Sejumlah pemuda yang tergabung dalam Pemuda Perbatasan Ambalat, melakukan aksi damai di Bundaran hotel Indonesia, Jakarta, Selasa ( 23/6). Mereka mengimbau pemerintah dalam menangani konflik Blok Ambalat dengan Malaysia, agar dilakukan dengan damai, hindari kontak fisik, karena akan merugikan warga di sekitar perbatasan Blok Ambalat tersebut. (Foto: ANTARA/ Ujang Zaelani/hp/09)
23 Juli 2009, Jakarta -- Presiden Susilo Bambang Yudhoyono membantah telah bersikap tidak tegas soal penanganan batas wilayah RI dan Malaysia di perairan Ambalat.
"Soal diplomasi itu adalah pilihan, bukan tidak tegas. Pilihannya perang atau tidak perang. Kita pilih mana yang lebih civilized (berada). Kalau tidak ada cara lain, artinya kedaulatan itu sesuatu yang tidak kita perjual belikan. Kita sangat serius atasi masalah di ambalat itu," kata Presiden saat membuka Rapimnas Pemuda Panca Marga di Jakarta, Selasa.
Yudhoyono menjelaskan, pilihan untuk menyelesaikan persoalan Ambalat dengan jalur diplomasi adalah pilihan yang paling rasional dan bermartabat.
"Kalau pilihannya perang ayo kita perang, tetapi kalau kita rasional yang penting tidak ada satu meter pun wilayah kita lepas. Tidakkah itu yang lebih bermartabat? Kita tidak perlu mengeluarkan ratusan triliun cost korban jiwa.
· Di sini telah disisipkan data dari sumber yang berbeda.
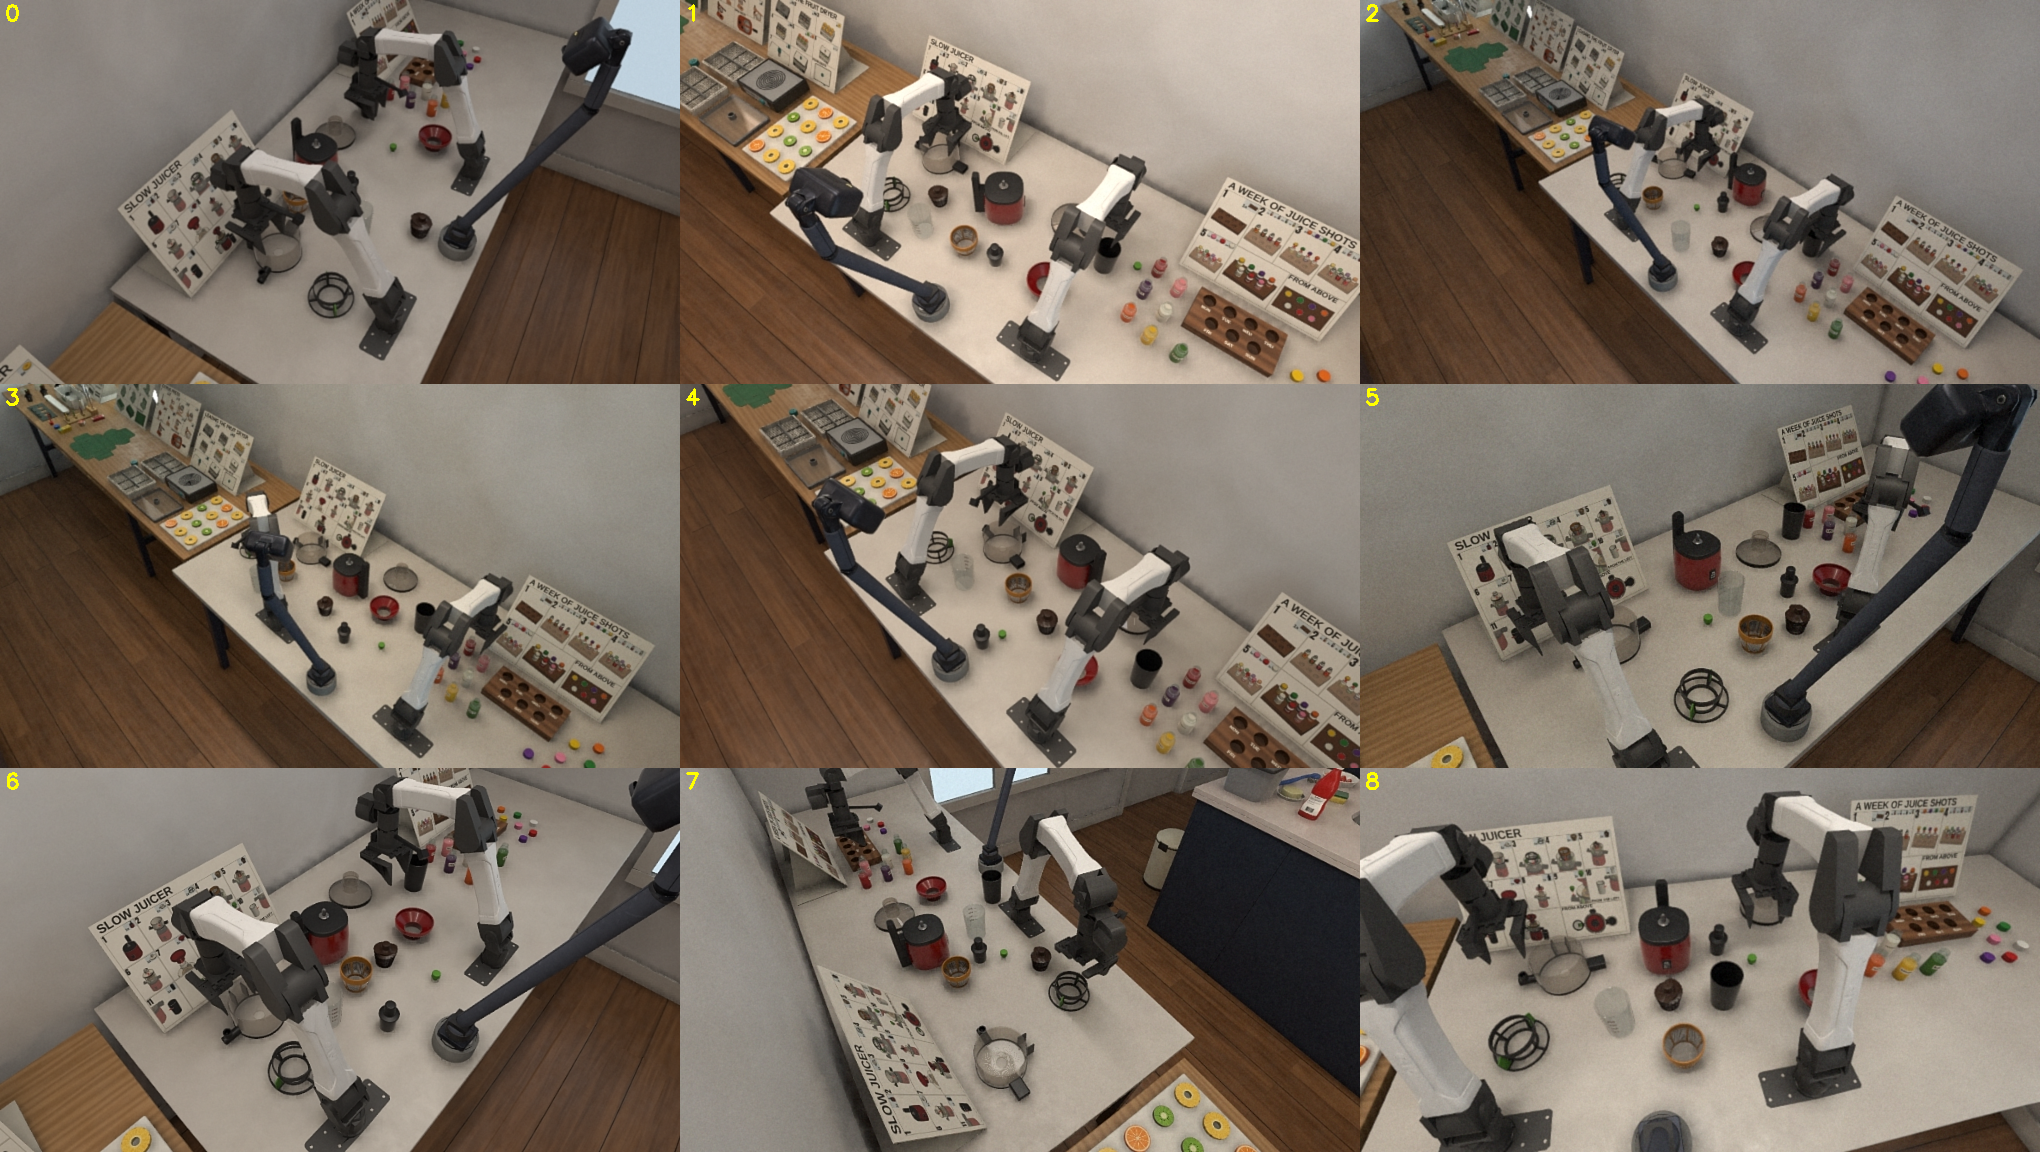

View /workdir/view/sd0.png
Saya memilih perundingan sangat intensif dengan catatan kedaulatan, harga mati," kata Presiden.
Dalam diplomasi penyelesaian kasus ini, pemerintah berusaha tidak menimbulkan insiden dengan pemerintah Malaysia.
"Intinya jangan sampai terjadi insiden, kita lanjutkan perundingan lebih intensif. Ini akuntabilitas seorang presiden kepada konstitusi, sejarah dan masa depan," katanya.
Sementara mengenai keutuhan wilayah dari masalah separatisme, Presiden mengatakan akan mencegah upaya memecah wilayah Indonesia dari dalam sendiri.
"Ke dalam negeri tidak ada gerakan separatisme yang kita benarkan. Merah Putih harus berkibar," kata Yudhoyono.
Menyelesaikan separatisme, lanjut Presiden, tidak harus dengan cara militer asalkan tujuan negara kesatuan RI utuh, sebaliknya mengadalkan diplomasi dan pendekatan itu bermartabat kecuali terpaksa.